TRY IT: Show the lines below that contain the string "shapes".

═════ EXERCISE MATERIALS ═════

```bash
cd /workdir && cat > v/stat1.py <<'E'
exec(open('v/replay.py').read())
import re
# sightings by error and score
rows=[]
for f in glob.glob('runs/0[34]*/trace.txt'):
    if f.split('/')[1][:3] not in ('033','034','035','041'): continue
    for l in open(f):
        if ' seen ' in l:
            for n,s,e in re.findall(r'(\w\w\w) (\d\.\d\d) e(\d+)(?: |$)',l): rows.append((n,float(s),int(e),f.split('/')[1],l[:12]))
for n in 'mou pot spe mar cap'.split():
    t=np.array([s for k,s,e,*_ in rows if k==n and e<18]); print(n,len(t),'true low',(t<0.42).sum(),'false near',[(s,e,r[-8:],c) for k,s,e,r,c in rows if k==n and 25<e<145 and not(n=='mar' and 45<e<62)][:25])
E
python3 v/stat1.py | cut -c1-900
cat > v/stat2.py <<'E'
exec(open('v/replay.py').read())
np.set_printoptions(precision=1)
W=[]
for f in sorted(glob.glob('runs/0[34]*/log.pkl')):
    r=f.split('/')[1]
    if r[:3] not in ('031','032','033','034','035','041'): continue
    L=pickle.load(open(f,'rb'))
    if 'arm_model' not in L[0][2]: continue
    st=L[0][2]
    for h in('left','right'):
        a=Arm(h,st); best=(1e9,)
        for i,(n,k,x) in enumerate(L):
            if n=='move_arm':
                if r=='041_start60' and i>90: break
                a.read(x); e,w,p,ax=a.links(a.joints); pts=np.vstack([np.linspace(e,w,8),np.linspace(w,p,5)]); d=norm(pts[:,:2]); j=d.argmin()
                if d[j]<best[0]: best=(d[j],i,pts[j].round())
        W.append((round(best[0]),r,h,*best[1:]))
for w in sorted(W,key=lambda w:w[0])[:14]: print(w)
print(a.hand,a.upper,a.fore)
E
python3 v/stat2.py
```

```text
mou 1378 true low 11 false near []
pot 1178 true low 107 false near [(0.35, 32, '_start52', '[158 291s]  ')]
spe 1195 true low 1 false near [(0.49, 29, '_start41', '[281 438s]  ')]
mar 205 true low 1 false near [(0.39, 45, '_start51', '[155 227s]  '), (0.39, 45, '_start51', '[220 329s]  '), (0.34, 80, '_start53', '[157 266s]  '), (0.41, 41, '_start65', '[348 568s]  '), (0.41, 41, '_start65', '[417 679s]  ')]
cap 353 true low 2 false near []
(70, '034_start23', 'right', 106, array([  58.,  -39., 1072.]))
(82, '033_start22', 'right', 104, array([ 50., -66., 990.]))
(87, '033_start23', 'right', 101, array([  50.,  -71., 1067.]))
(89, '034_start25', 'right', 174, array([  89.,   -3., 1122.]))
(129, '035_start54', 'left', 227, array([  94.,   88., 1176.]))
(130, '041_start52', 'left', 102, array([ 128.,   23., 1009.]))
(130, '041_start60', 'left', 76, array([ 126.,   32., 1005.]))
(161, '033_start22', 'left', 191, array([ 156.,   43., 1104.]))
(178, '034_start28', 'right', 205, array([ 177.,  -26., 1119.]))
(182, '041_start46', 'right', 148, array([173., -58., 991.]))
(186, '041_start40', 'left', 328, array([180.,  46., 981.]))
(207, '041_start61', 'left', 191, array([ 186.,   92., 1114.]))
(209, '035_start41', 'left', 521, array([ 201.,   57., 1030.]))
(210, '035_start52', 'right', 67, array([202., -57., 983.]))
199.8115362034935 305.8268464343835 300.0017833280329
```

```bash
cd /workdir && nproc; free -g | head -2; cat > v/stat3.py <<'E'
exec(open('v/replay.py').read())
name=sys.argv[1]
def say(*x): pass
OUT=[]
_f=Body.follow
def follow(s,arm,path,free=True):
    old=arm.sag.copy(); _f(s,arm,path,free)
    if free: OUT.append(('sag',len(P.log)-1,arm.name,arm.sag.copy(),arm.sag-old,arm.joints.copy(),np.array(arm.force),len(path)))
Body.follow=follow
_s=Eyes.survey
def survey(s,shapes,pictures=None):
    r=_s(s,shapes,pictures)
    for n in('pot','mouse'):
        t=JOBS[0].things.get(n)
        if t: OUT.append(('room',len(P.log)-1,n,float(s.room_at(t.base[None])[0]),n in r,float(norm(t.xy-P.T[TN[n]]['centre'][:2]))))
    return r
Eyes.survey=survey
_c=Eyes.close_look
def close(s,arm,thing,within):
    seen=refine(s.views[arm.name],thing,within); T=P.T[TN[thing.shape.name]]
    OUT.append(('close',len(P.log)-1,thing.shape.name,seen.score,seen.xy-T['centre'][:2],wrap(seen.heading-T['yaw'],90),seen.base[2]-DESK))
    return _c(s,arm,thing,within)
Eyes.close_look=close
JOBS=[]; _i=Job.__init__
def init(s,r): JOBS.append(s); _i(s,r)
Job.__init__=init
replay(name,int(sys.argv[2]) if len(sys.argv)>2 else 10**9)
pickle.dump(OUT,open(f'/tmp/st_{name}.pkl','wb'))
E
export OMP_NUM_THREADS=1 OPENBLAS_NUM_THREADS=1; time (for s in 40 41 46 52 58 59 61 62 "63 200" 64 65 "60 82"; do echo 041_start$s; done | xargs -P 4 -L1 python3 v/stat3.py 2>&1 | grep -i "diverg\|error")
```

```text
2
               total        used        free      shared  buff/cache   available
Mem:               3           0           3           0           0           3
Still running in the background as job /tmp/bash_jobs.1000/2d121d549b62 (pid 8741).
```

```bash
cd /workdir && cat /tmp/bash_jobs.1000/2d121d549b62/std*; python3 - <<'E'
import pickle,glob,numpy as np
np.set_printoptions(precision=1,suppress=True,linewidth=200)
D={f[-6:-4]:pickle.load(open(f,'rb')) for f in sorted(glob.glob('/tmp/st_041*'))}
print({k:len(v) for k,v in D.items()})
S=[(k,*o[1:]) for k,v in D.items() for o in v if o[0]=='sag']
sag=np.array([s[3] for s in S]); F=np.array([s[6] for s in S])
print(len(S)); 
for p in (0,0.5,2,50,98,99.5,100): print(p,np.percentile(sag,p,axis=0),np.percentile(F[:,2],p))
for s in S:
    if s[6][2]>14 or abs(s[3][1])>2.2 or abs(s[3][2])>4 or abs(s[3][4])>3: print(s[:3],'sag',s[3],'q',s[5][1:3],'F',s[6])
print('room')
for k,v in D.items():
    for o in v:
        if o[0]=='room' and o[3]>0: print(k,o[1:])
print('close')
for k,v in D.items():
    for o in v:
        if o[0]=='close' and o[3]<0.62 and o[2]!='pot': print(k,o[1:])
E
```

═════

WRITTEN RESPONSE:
def survey(s,shapes,pictures=None):
    r=_s(s,shapes,pictures)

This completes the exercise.